The bright orange of the ibis and the vivid green in other paintings are "exaggerated tones," Mosca concedes, explaining that this use of artificial colour is a deliberate technique. He cites the example of the numerous shades of blue in "Toucan--Oropouche River," where the blue feathers of the rainbow-coloured toucan complement the blue of its curled claws, the blue of the not-too-distant mountain and the blue sky.

"I'm painting beyond what I see, depicting what I feel," says Mosca. "A lot of people criticise me for doing the same bird over and over," said Mosca, "but they don't realise that there's a lot more to it than meets the eye. The mystery is elusive."

All the same, too many people, Mosca is simply "the man that loves to paint birds." Small wonder. He's been painting the birds of Trinidad and Tobago as well as South America for thirty years. The painter, who describes himself as an amateur student of ornithology (the scientific study of birds), fondly recalls youngers spent under the tutelage of ornithologist and wildlife artist Don Eckleberry.

But why birds, I ask.

"Because birds are most apt for my message," Mosca tells me, "which is that simple things are God. God is not something separate and apart from creation. I don't believe in dividing existence into creation and the Creator."

Mosca is a caricaturist's dream. In appearance, he fulfils every stereotype of the naturalist philosopher: he is dressed in shorts, a shirt and boots. His 175 dt Yamaha motorbike pulls up to the Gallery half an hour after the appointed time for the interview. Under his helmet, there is long hair, a flowing grey beard and a light scar on his forehead. That scar creases deeply as the artist articulates a personal philosophy which he's been expressing on the canvas for "well over thirty years."

"I choose birds as my symbol to represent the simple, the beautiful, that which is mundane and ordinary. To me, the mundane and the ordinary, they're sacred. Birds are most apt because they are beautiful, they have wings, they can fly but they are around us every day," said the artist, underscoring in the same breath that his philosophy hasn't changed much over the last three decades.

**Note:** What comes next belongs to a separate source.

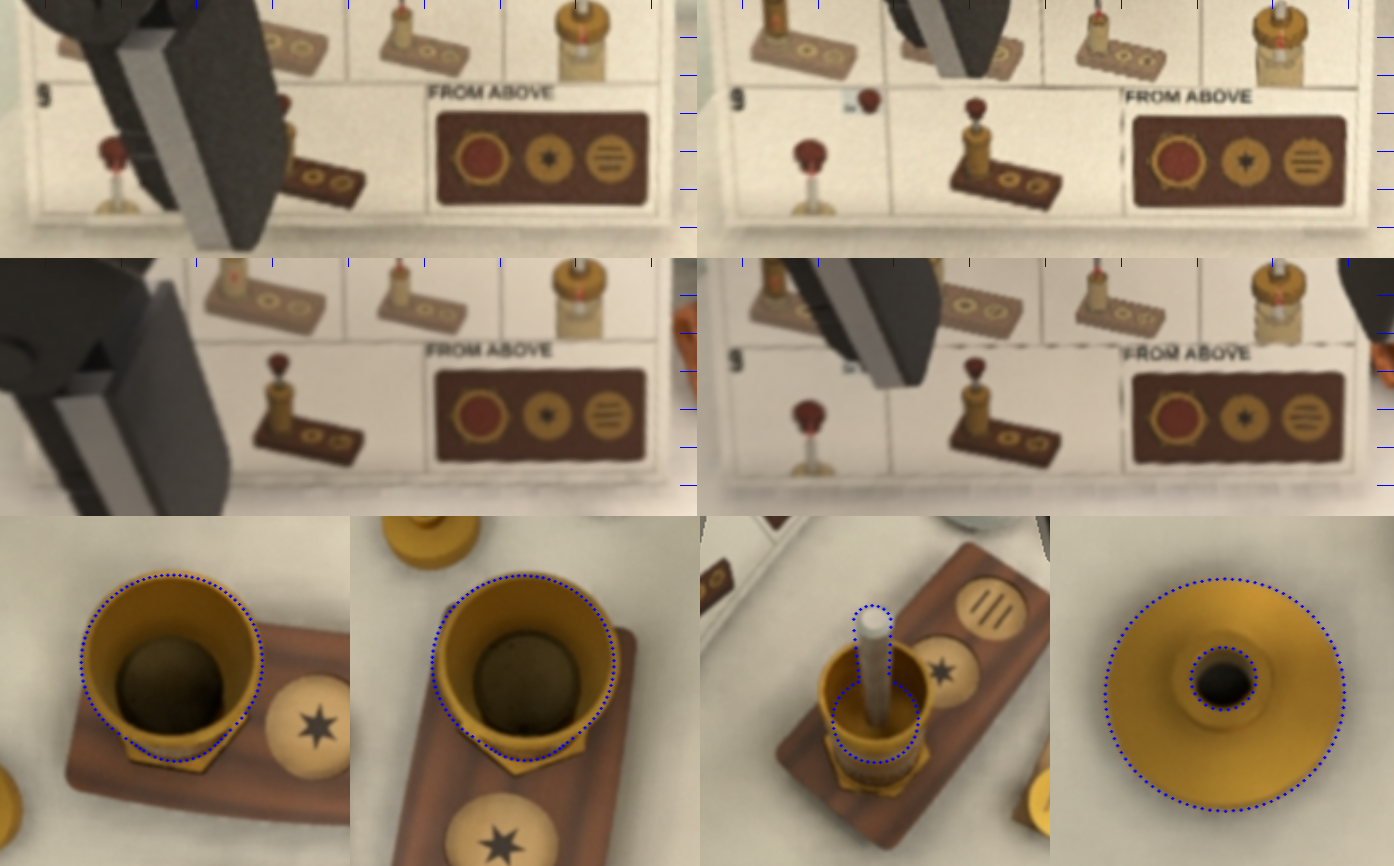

"Once you encounter the truth, it doesn't change. Only the periphery changes. The central core remains consistent."

In this case, what has remained consistent is Mosca's philosophy and the "periphery" is the technical aspect of his craft. Recalling the early days when he first started exhibiting in 1976, the bird-painter defined some evolutionary patterns in his craft.

"As a novice, I was still experimenting with the basics. Back then, I tried to be more precise whereas now I am freer. I'm not so much interested in detail per se, but I more interested in the overall effect of the painting. Before, I would delineate all the feathers of the bird whereas now I simply suggest them. Therefore I've loosened up a lot. I've become more impressionistic in my approach whereas before I'd take it more like a camera."

As we chat, my eyes flicker between "Mot-Mot Magic" and "Mot-Mot with Bamboo" (the mot-mot is the bird on the five-dollar bill) and I nod in agreement. These paintings are not photorealistic. But there is a detailed authenticity in the background work that prevents me from seeing the style as wholly impressionistic.

"Photo-impressionistic?" proposes Mosca with a shrug, after I voice my reservation. "Can I coin a word?"

I nod. Why not, I think, turning my gaze now to "Pygmy Owl at Night," a fantastical piece in which a brown owl, bright against the starry night sky, swoops down on an unsuspecting lizard. Sure, why not?